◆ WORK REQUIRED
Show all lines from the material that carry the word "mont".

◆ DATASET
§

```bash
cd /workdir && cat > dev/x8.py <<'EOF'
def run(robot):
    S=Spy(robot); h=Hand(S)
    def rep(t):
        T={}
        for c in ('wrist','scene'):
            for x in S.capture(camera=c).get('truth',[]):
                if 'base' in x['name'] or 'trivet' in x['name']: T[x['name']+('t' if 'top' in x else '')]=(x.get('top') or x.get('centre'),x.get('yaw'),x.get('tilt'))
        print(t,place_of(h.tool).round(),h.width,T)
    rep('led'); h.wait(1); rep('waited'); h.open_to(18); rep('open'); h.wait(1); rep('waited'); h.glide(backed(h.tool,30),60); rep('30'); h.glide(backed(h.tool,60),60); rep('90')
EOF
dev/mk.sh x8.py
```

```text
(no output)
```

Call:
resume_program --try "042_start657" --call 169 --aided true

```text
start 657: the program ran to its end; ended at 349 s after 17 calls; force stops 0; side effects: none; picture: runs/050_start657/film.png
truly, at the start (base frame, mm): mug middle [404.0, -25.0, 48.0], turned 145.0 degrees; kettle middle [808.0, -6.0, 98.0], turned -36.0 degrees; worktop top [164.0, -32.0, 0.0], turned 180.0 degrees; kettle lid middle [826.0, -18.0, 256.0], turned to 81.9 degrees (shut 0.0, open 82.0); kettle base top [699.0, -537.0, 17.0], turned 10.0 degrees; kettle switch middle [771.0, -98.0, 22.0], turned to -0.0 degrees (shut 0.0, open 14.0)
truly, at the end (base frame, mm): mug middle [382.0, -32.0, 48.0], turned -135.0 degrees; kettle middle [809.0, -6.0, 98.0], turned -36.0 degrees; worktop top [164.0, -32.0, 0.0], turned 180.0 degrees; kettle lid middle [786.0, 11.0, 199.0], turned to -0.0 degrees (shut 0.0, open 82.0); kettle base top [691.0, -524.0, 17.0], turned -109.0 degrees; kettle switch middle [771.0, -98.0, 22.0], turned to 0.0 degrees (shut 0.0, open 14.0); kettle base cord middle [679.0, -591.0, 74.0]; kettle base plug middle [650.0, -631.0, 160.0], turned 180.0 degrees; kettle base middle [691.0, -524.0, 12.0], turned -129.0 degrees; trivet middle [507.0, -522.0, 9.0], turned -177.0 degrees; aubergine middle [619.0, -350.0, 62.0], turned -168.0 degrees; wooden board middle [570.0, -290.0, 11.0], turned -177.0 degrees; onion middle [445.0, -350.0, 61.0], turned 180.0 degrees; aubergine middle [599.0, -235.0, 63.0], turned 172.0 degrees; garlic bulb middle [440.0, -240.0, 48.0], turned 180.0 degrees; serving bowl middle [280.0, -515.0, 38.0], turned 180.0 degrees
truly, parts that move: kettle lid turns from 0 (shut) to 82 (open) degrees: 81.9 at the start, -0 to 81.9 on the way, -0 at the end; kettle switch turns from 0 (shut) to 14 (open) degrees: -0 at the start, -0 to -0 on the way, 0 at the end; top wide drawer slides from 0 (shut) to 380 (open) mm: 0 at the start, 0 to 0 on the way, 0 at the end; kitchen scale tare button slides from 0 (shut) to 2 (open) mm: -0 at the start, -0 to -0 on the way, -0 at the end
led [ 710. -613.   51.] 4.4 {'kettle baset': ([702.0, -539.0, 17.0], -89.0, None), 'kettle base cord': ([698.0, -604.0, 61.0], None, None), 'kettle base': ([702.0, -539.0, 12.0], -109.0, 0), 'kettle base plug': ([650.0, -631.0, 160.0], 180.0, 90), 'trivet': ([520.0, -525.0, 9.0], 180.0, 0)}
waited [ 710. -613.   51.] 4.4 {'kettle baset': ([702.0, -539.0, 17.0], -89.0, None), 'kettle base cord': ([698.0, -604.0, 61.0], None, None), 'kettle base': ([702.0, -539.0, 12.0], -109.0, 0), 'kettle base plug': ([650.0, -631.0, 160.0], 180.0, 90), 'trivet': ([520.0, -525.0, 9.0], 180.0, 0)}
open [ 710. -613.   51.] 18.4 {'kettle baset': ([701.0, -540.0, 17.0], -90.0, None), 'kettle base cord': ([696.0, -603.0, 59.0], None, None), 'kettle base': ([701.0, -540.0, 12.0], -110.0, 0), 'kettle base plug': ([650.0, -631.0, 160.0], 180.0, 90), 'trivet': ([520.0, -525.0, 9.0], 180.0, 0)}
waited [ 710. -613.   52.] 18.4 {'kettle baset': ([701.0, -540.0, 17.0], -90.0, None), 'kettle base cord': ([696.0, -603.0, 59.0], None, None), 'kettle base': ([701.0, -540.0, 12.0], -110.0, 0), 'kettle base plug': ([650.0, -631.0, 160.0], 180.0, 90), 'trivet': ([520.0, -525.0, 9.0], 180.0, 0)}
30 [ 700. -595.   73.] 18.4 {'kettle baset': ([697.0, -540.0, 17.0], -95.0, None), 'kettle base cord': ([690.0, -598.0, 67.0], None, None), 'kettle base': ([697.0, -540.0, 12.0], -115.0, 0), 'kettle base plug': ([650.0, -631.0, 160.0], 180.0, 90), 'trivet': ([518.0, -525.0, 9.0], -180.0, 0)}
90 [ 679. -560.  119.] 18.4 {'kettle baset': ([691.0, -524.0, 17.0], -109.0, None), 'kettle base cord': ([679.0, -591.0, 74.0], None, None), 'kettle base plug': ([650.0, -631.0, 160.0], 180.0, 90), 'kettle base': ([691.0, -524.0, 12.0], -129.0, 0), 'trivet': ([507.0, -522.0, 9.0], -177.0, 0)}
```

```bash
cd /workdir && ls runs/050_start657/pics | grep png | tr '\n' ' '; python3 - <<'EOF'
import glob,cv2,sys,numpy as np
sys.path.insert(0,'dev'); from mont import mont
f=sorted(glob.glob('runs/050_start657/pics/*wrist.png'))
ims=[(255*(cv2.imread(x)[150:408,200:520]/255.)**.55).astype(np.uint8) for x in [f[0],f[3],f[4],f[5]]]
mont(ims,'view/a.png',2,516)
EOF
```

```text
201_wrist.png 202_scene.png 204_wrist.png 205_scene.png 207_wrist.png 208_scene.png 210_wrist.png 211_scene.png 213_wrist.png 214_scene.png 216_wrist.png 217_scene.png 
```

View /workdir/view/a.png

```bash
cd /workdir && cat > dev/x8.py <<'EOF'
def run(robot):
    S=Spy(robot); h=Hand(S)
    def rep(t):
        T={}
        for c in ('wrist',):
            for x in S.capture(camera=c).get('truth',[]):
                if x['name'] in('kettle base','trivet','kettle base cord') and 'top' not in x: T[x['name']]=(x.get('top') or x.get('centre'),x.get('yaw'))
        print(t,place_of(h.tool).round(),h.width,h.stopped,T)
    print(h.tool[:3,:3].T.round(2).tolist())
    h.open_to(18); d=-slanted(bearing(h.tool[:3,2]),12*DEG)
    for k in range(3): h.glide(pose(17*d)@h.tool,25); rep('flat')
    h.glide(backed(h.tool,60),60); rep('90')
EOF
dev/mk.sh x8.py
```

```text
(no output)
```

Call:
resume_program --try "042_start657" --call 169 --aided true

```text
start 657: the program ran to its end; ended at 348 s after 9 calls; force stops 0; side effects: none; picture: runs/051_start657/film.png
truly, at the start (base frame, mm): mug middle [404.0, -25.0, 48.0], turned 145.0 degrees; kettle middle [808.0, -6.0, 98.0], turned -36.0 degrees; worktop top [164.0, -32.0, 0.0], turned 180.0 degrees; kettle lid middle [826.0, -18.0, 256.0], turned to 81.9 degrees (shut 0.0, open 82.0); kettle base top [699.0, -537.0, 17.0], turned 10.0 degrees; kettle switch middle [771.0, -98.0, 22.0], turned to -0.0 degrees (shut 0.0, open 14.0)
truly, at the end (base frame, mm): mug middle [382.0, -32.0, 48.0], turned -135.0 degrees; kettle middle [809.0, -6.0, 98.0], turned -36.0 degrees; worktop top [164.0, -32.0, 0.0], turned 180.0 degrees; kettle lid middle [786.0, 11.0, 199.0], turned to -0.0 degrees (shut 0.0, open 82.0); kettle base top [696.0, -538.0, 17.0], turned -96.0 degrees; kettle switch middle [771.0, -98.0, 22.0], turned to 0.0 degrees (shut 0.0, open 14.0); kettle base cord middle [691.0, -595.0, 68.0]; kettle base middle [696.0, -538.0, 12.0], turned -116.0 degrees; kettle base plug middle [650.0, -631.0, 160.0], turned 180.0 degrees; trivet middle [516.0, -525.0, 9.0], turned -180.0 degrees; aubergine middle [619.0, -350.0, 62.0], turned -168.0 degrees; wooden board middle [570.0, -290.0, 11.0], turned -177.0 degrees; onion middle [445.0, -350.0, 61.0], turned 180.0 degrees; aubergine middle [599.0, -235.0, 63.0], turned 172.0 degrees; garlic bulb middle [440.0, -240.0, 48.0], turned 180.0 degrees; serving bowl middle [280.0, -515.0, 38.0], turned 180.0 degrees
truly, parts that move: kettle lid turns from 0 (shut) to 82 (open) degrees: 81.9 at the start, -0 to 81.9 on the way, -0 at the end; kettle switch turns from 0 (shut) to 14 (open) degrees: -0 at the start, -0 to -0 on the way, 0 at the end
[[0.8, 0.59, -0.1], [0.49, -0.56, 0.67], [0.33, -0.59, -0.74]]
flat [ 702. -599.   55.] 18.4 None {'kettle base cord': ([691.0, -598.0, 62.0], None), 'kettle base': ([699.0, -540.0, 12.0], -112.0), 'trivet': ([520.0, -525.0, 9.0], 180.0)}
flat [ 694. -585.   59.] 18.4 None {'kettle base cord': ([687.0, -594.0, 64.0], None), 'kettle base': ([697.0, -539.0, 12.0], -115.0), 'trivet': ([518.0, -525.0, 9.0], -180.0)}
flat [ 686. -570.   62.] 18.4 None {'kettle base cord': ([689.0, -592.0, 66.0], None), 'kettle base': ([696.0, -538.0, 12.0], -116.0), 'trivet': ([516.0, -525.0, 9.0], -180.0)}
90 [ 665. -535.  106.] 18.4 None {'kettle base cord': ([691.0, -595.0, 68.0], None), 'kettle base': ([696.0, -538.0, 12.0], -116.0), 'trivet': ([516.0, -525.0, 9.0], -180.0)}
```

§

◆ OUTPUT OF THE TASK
sys.path.insert(0,'dev'); from mont import mont
mont(ims,'view/a.png',2,516)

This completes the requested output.